Ebranlés par une grave crise économique, qui met le pays au bord de la faillite, les paysans achètent massivement le fameux « paquet technologique » : semences et herbicide. Ils sont encouragés par le gouvernement, qui profite de la crise européenne de la vache folle pour engranger des devises et éponger une dette extérieure colossale : en effet, à la fin des années quatre-vingt-dix, l’interdiction des farines animales a provoqué une flambée des cours du soja.Dix ans plus tard, l’Argentine représente le deuxième producteur mondial d’OGM et le soja transgénique couvre la moitié de ses terres cultivables, soit quatorze millions d’hectares. L’ampleur du phénomène est telle que la presse parle d’un véritable « processus de sojisation » du pays, entraînant de multiples conséquences, économiques, sociales et environnementales.
Les paysans et agronomes sont inquiets : l’usage massif de glyphosate a entraîné l’apparition de mauvaises herbes tolérantes, d’où la nécessité d’utiliser deux fois plus d’herbicide. Au niveau national, la consommation annuelle est passée d’un million de litres dans les années 90 à 150 millions en 2004.
Epandu par avion, jusqu’aux portes des maisons, le glyphosate provoque de graves problèmes de santé : fausses couches, mort fœtale précoce, problèmes respiratoires, de peau, ou de la thyroïde.
Il affecte aussi les cultures vivrières, poussant les petits paysans à quitter leurs terres : en dix ans, cent mille exploitations familiales ont disparu. Un phénomène qui s’explique aussi par le processus de concentration des terres qu’a entraîné le développement d’une agriculture industrielle et commerciale tournée exclusivement vers les exportations.
La « fièvre » du soja provoque des déforestations massives : au cours des cinq dernières années, 800 000 hectares de forêts primitives, riches en biodiversité, sont partis en fumée.
Des voix commencent à s’élever pour dénoncer le « tout soja » qui menace la sécurité alimentaire du pays. D’autant plus que la baisse du cours du soja rend la culture moins rentable et qu’un conflit oppose les paysans, mais aussi le gouvernement argentin à Monsanto : en 2004, la compagnie a créé la surprise en réclamant des royalties rétroactives sur toutes les semences utilisées depuis neuf ans.

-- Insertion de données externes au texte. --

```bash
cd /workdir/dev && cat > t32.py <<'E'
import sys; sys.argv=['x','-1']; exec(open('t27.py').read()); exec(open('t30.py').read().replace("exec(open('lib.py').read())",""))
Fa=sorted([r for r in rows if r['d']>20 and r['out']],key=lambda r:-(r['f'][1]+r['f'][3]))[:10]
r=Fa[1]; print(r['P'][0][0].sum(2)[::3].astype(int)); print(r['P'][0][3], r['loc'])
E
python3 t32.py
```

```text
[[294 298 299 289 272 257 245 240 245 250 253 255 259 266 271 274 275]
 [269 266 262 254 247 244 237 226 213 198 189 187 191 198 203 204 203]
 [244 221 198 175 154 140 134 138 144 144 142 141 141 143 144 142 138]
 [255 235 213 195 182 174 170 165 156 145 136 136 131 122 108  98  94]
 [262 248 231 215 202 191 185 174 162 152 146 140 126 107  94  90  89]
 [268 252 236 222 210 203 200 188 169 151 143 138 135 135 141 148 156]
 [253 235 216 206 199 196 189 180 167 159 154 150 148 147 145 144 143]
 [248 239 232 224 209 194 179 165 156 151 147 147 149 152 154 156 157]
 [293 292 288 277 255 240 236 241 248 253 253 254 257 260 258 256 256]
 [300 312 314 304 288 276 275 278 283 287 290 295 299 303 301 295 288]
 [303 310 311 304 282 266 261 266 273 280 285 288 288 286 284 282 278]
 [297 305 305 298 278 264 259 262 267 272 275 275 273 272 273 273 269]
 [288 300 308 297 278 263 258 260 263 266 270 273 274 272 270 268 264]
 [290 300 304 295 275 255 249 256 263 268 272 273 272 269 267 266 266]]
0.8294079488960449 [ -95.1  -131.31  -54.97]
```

Au début, pourtant, elle avait assuré que les paysans pouvaient conserver une partie de leur récolte pour la ressemer, l’année suivante sans avoir à payer de droits d’auteur. « Ce fut un piège », assurent, aujourd’hui les Argentins, qui craignent de ne plus pouvoir faire marche arrière…
Colombie : Armero 20 ans après
De Vincent Michel Taille – ARTE GEIE – France 2005
Armero, 13 novembre 1985. Ensevelie sous une coulée de boue, la petite ville colombienne est rendue tristement célèbre par cette catastrophe. Plus de 20.000 habitants sont tués.
Une image avait fait le tour du monde et provoqué un débat sur le rôle de la presse : celle d'Omaira, une petite fille coincée sous les débris, dont les caméras ont suivi l'agonie pendant 3 jours. Vingt ans plus tard, ARTE Reportage s’est rendu sur le lieu de la catastrophe. Notre équipe a retrouvé et filmé la mère d'Omaira, ainsi qu'une journaliste colombienne qui avait suivi sa fille et des survivants "anonymes". Oubliés des caméras, pour certains mutilés, ils dénoncent l'abandon de l'Etat colombien et, souvent, le gaspillage de l'aide internationale.
A l’heure où les catastrophes s’enchaînent, - tsunamis, ouragans, tremblements de terre – avec leur cortège d’images et de dons, ce retour sur une des premières catastrophes hyper médiatisées nous interroge sur les lendemains de crise, la gestion de la générosité et le retour dans l’oubli.